The Christian community, in particular, was protected by Assad,
himself of a Shia sect. The rebels very soon set about desecrating
the objects of other religions while the West turned a blind eye to
their atrocities.
It
was Marx’s view that the secular state is not a threat to the
existence of religions. His answer to the “Jewish problem” was
that, in the case of the Jews, emancipation must first come from
within.
Marx
had not achieved the completion of his now famous critiques of
capitalism that subsequently made him widely known as an economist of
some gravitas.
It is said that the conclusions he arrived at within On
The Jewish Question set the tone for
his anti-capitalism and related theories on economic inequality.
If
the foundations of Marxism are based firmly on his anti-Semitism in
On The Jewish Question,
discussed here, then surely all those who call
themselves Marxists need to rethink their position. The same goes for
the anti-Marxists who attack the “Jew Karl Marx” for simply being
a Jew and the claim that Marxism is somehow Jewish.

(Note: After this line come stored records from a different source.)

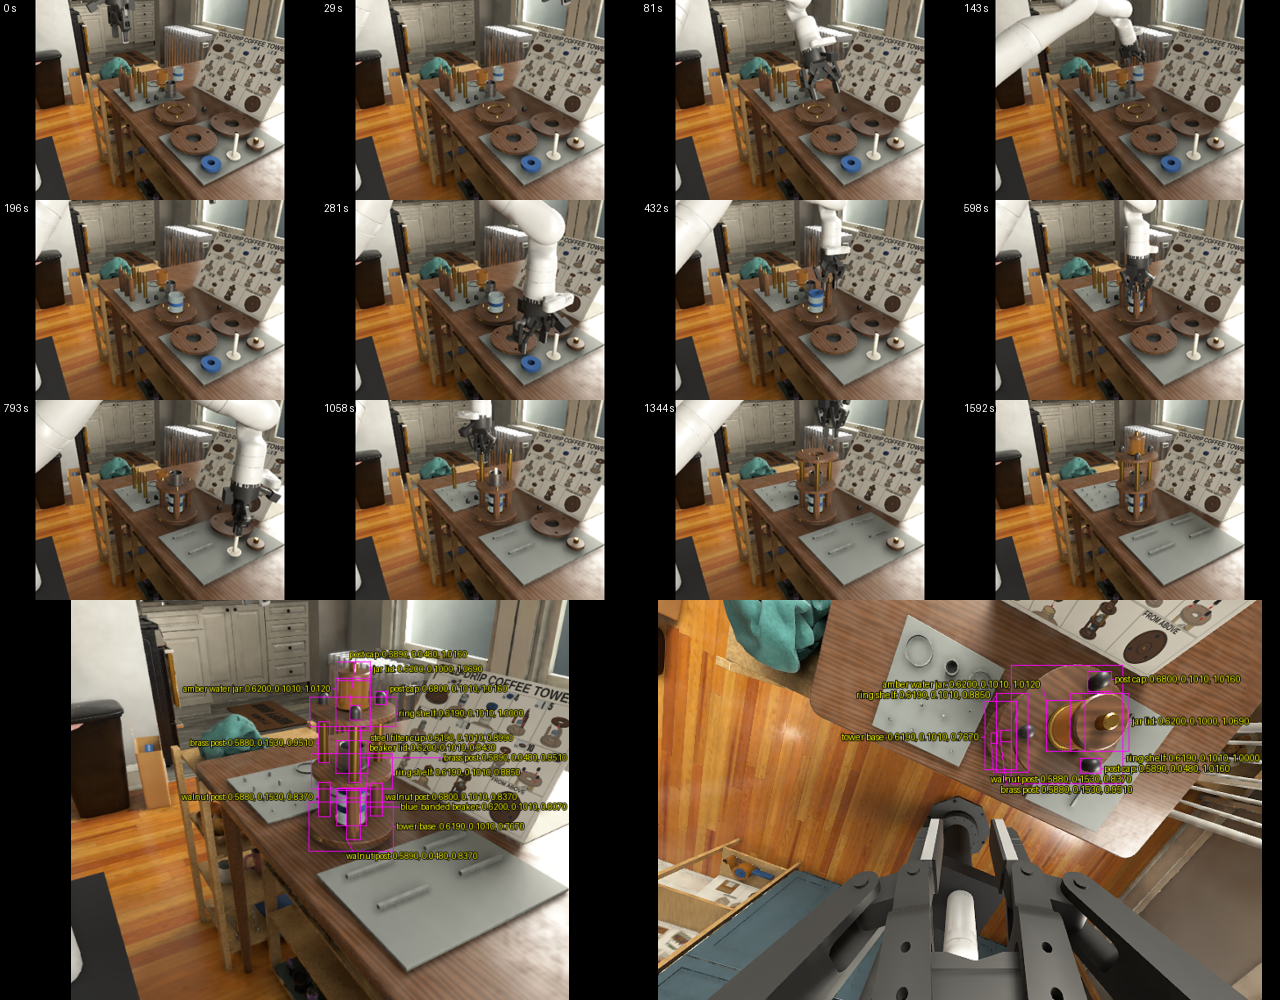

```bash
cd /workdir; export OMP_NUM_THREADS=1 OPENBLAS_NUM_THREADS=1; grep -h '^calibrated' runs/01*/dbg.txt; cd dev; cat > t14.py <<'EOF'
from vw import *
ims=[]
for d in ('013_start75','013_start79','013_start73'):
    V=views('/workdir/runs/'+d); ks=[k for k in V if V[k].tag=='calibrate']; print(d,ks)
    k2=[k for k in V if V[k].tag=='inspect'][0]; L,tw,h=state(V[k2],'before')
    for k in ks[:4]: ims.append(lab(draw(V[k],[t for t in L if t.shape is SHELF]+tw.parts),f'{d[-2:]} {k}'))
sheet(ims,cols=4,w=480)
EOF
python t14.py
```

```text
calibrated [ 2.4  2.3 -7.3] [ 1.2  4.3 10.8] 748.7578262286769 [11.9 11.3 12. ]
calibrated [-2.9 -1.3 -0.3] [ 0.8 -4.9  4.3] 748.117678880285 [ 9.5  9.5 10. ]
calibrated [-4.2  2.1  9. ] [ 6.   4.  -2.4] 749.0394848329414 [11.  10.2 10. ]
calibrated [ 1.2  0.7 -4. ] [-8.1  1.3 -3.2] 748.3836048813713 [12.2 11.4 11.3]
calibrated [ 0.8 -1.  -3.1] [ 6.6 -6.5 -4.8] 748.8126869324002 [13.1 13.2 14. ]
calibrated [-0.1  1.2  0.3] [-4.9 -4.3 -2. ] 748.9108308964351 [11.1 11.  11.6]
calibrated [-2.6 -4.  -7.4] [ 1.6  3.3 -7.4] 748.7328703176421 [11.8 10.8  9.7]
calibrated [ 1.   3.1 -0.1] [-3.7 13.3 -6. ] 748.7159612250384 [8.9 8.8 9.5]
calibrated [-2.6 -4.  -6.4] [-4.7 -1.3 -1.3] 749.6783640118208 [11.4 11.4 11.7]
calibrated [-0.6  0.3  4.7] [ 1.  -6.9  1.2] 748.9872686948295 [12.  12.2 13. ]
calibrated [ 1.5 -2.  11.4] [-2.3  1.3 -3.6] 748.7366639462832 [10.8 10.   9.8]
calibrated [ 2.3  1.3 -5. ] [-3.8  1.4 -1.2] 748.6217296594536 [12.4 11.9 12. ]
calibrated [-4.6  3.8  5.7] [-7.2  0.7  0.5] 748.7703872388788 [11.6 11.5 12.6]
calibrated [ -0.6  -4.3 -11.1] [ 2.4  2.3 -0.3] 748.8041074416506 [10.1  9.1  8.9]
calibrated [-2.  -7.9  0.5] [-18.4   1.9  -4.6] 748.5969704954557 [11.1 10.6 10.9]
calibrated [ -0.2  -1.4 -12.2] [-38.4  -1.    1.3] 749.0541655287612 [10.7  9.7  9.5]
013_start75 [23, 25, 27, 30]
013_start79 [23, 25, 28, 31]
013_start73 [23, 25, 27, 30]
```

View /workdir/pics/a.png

It is clearly
not, based on the text of On The Jewish
Question.
Towards
the end of his essay he wrote, “Money
is the jealous god of Israel, in face of which no other gods exist.
Money degrades all the gods of man — and
turns them into commodities. Money is the self-established value of
all things. It has, therefore, robbed the whole world —
both the world of men and nature. The god of
the Jews has become secularised and has become the god of the world.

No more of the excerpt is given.